I imagine we have all been in situations where we felt disappointed in a friend for what she said, or didn’t say, or how she responded to something we said or did. The experience can leave you feeling unheard, unseen, misunderstood and in some cases questioning the entire friendship!
Sometimes it may be something small, like that time she suggested the dress you carefully selected looks like a night gown, and sometimes it is something that feels way bigger, like minimizing your relationship problems or not showing sympathy or support in a time of difficulty or need. All of these things can hurt, and make it seem like your friend is careless with both her words and your heart. Added to that it can be really difficult to broach the situation without seeming like a demanding drama queen!
So, what is a girl to do? For a start, know your audience. Everyone in our lives have strengths and weaknesses. Sometimes tact may be a weakness and your friend may think she is being helpful with her blunt remarks about your style? If it really bothers you, a quick reminder that you didn’t ask for her opinion should nip this type of bluntness in the bud. If your friend is single, she may not be in the best emotional space to listen and understand about your relationship problems, especially if she is envious and feels you should be grateful just to be in a relationship. (Note this is by no means all single people, not even most.) If she is suffering a tragedy such as a terminal illness, or the loss of a loved one, her perspective on “real problems” may have changed somewhat, and she may not realise that she is minimizing how you feel as she is too caught up in her grief.
Once you know your audience better, you will start to know which friends are the ones to turn to for certain things. I know I have friends in my circle that I can talk to, ones I can enjoy, ones I listen to, ones who’s advice I ponder and ones who I can rely on. They are all valuable and I do not expect any of them to be a jack of all trades. Keeping my expectations real has helped me not to be disappointed in people.
If you thought you knew your audience and had the same expectations as always, but your friend let you down, it may be time to stop and consider what has changed for your friend. In your need to get her to be there for you, did you neglect to be there for her? Is she ok? Is she struggling with something? It is always best to try and understand and the likeliest reason has nothing to do with you, but what is happening for her. If she was tired, irritable, not feeling well or stressed, she may have been hoping to have a fun time, and been a little resentful that you asked more of her than she had to give. Which is usually what it boils down to. The issue isn’t in what you have asked for, just that the person in question couldn’t give it to you.
The next thing to consider is – are you asking for something that you would give, instead of what your friend would? Think about all the ways your friend shows her love and concern. Her values. If she values honesty she may feel like the truth is always better, even if her delivery is blunt. What is her love language? Are you feeling let down because she didn't drop everything and rush to be by your side, even though she sent flowers? If that is the case, perhaps your language is time and hers is gifts? What is her communication style? Maybe she is direct, while you prefer people to sugar coat things? Are you upset that she didn’t call, although she did message to check in? If your communication preference is verbal and hers is written, that may be where the mismatch lies. It may seem simple if all you needed was a hug….. but if physical affection is uncomfortable for them, you may be asking too much from them.

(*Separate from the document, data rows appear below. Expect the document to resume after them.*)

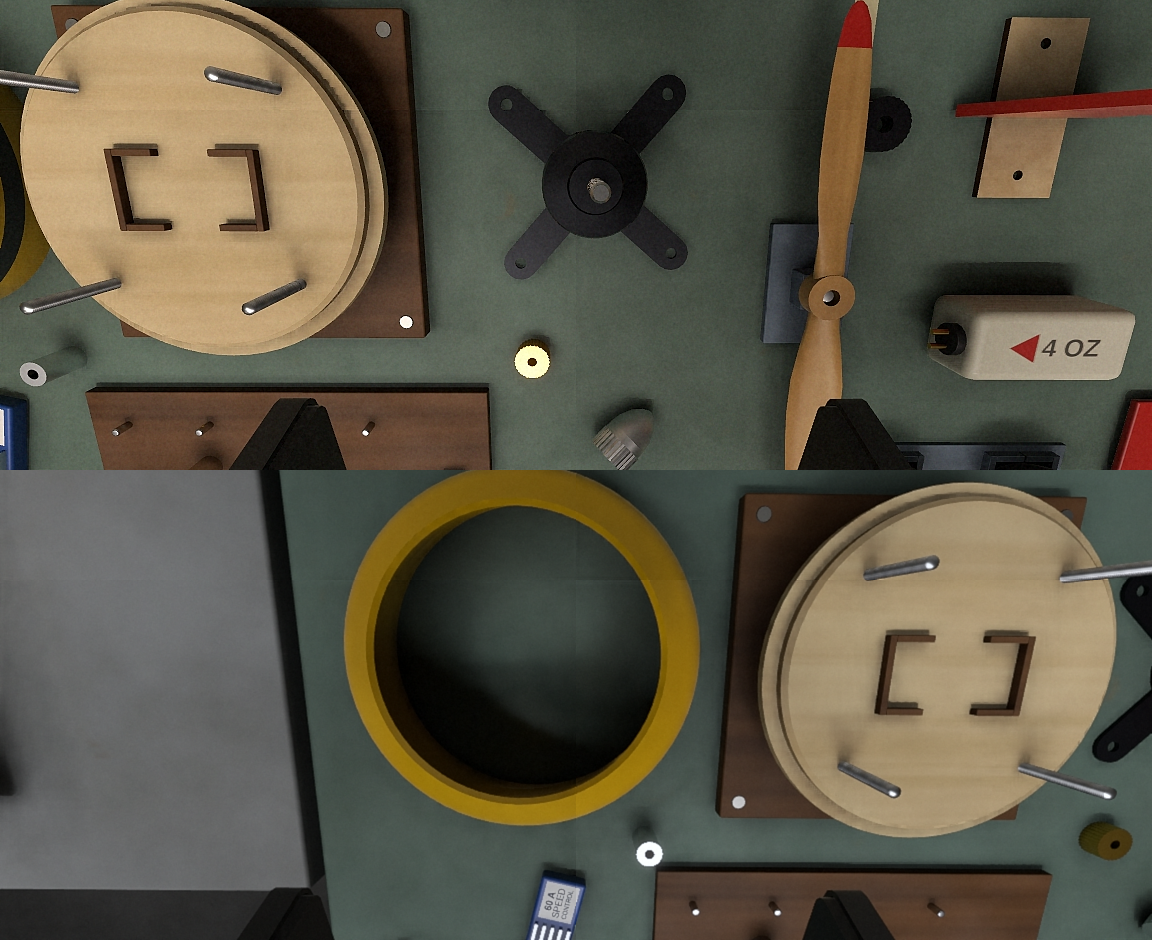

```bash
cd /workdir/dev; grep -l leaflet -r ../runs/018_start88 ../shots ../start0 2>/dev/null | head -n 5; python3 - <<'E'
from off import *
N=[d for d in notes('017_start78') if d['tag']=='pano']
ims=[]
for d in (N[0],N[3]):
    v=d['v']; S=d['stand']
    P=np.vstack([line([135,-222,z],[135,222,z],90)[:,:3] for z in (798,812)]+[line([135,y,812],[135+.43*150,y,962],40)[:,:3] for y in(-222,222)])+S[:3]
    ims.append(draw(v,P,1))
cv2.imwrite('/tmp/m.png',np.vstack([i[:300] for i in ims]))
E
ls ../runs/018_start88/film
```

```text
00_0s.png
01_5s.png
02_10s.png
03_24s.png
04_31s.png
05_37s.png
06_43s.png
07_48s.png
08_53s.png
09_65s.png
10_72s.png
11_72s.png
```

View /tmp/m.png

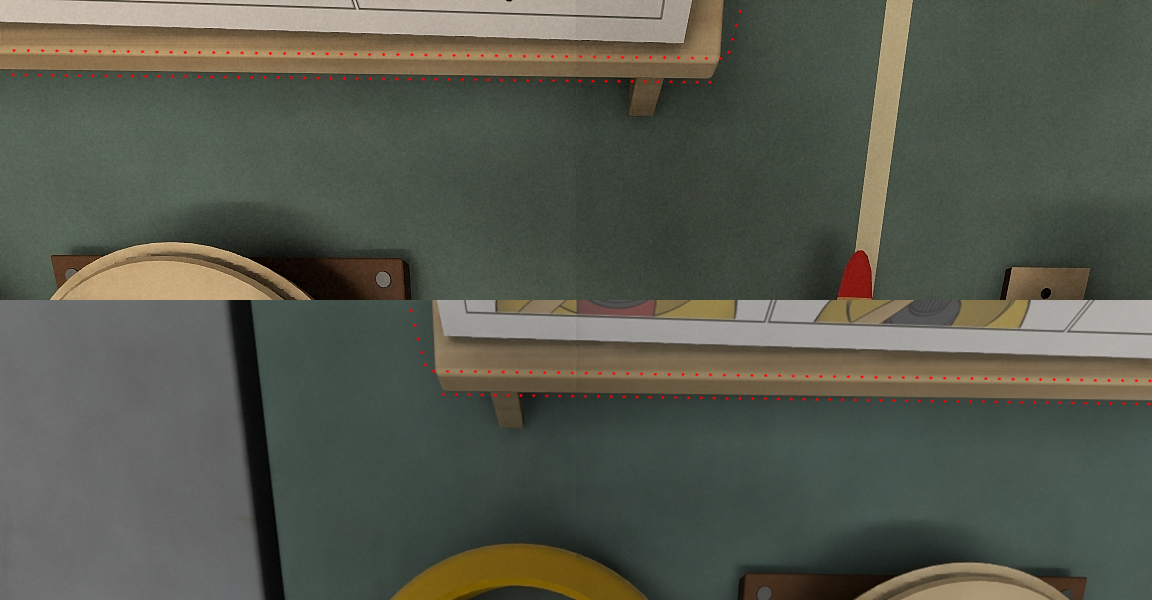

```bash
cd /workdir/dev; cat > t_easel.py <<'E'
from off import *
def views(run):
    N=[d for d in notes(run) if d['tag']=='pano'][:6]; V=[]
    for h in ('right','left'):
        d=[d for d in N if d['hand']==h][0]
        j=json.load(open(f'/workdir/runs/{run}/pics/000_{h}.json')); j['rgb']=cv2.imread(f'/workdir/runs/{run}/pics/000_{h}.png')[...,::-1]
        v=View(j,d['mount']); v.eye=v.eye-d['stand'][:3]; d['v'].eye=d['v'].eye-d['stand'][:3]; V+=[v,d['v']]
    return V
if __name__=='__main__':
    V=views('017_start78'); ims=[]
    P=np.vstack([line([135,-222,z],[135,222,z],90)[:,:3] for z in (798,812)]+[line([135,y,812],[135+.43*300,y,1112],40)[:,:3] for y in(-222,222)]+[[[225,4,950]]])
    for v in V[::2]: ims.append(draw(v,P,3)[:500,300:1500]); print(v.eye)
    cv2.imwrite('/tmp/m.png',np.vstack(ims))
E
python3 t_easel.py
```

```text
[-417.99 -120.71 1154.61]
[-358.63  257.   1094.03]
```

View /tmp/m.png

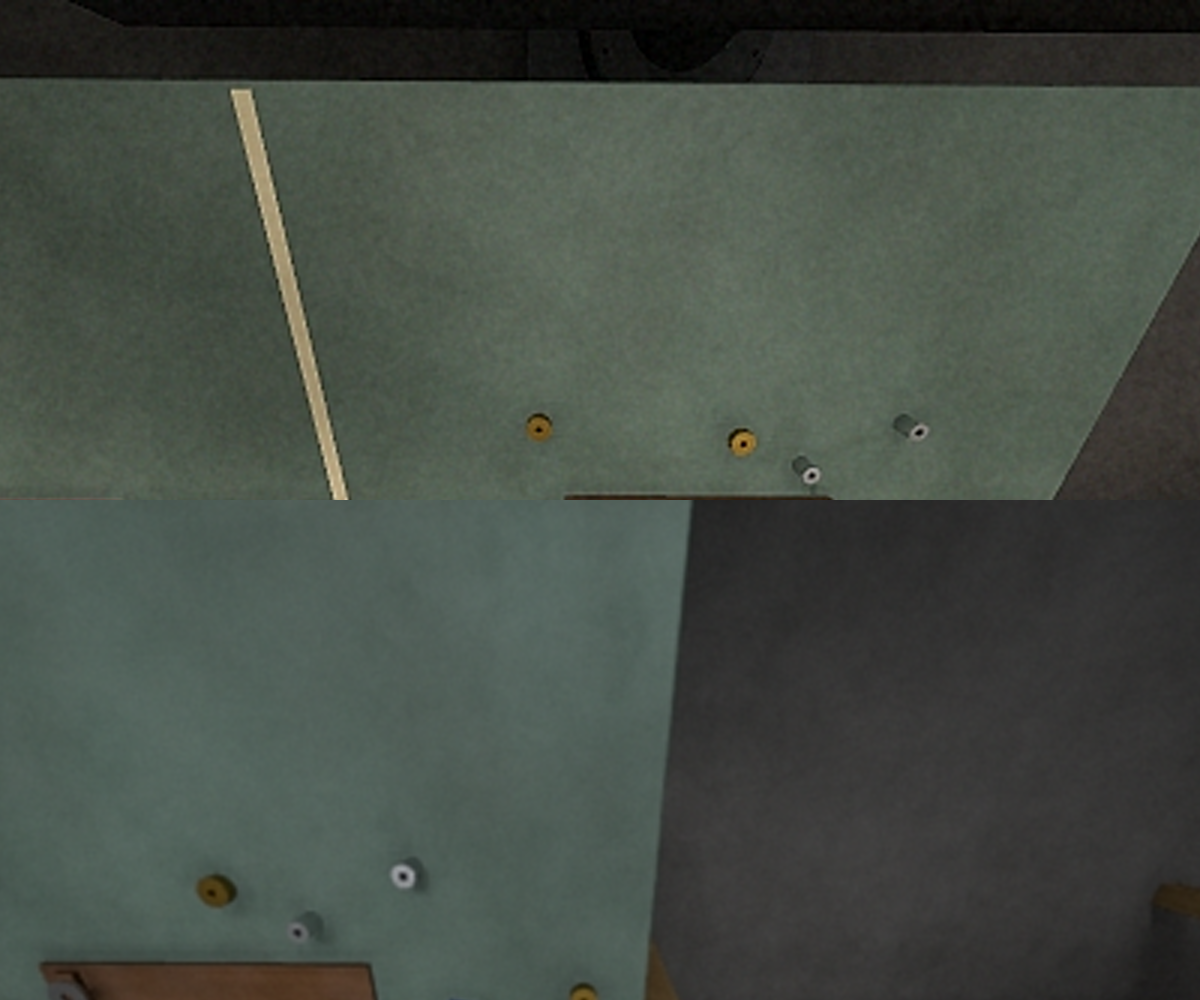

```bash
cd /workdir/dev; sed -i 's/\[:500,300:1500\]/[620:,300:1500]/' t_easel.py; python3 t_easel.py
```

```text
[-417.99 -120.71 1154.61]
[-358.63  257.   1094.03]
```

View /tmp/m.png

Lastly you have to ask yourself, is what you are asking for reasonable? If you were in her position and her circumstances, would you have been able to offer whatever it was that you were asking for? Sometimes, without realizing it, we accidentally ask for too much because we fail to consider what other people have going on and that we are not the centre of any universe, least of all theirs.

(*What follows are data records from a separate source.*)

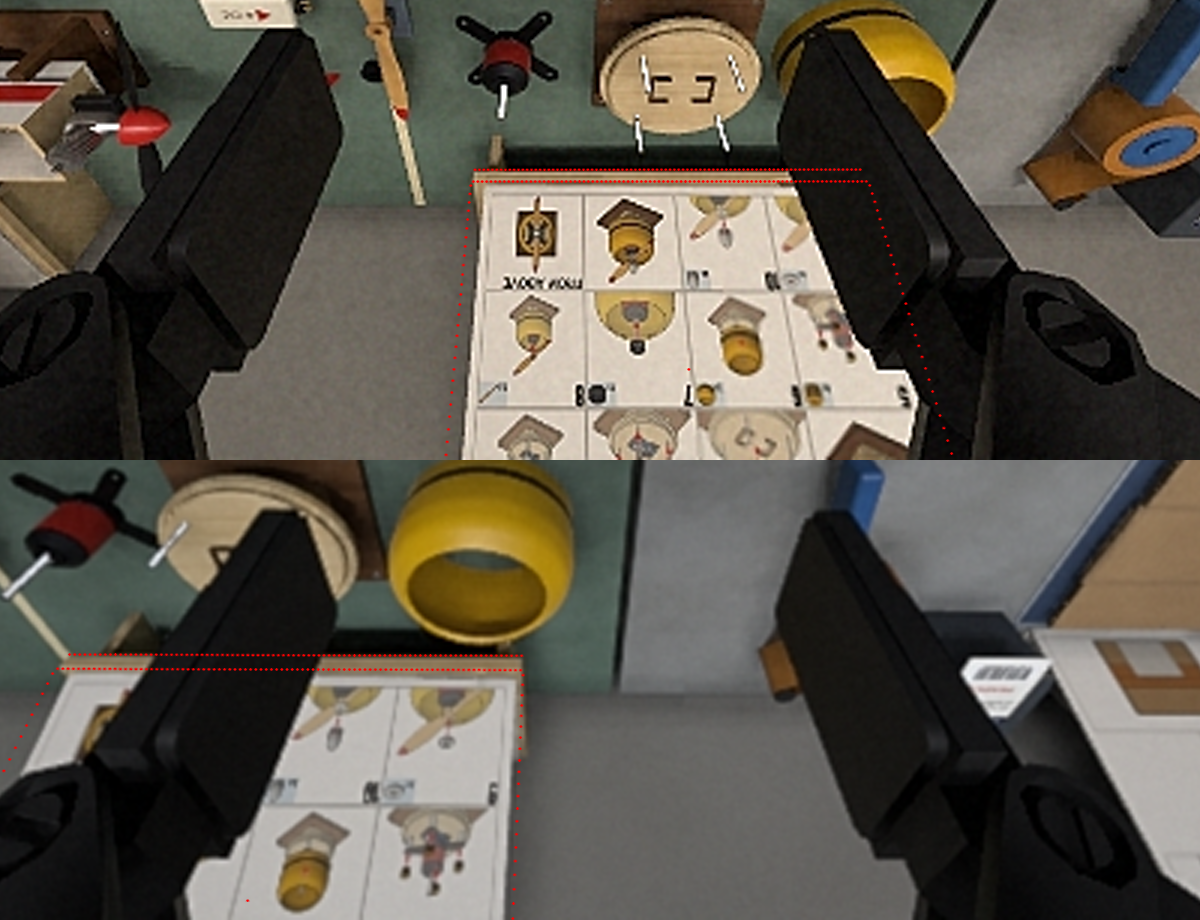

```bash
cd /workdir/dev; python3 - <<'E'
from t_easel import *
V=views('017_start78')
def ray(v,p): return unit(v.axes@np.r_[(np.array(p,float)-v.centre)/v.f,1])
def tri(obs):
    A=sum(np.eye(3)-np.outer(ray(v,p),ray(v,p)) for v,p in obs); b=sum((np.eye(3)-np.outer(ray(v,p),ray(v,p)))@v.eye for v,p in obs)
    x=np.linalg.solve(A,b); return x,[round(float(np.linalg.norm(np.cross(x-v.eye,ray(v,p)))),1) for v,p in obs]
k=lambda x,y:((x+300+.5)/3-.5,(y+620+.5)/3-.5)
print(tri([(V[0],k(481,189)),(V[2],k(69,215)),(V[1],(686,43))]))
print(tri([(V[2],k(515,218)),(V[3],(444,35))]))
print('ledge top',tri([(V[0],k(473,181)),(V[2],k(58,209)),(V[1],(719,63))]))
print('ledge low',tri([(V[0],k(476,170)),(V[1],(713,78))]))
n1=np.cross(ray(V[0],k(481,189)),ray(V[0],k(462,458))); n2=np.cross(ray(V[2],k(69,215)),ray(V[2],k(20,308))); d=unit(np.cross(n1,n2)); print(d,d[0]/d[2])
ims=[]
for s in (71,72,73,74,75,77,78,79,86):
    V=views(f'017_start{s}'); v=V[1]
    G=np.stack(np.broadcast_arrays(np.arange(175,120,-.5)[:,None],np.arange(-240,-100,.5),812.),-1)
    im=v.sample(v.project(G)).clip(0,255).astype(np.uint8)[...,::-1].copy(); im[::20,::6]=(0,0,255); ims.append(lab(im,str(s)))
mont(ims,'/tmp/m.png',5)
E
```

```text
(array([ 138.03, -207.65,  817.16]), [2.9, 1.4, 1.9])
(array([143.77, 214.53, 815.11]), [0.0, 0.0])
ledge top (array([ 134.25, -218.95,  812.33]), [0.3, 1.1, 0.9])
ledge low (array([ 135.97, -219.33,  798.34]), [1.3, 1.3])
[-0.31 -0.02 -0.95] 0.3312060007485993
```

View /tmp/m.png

Of course, the question remains, if you knew what you wanted to see or hear, why did you ask in the first place? We don’t get to dictate or control other people’s responses or reactions. We don’t have to take their advice or opinion on board. And if they can’t be there for you in the ways that you need, accept this and find people that can. You obviously know what you need from people to feel supported and cared for. That doesn’t mean everyone who doesn’t show you what you want to see doesn’t care, they just care in their own way.
If you know what you want to see, look in the right places to find it!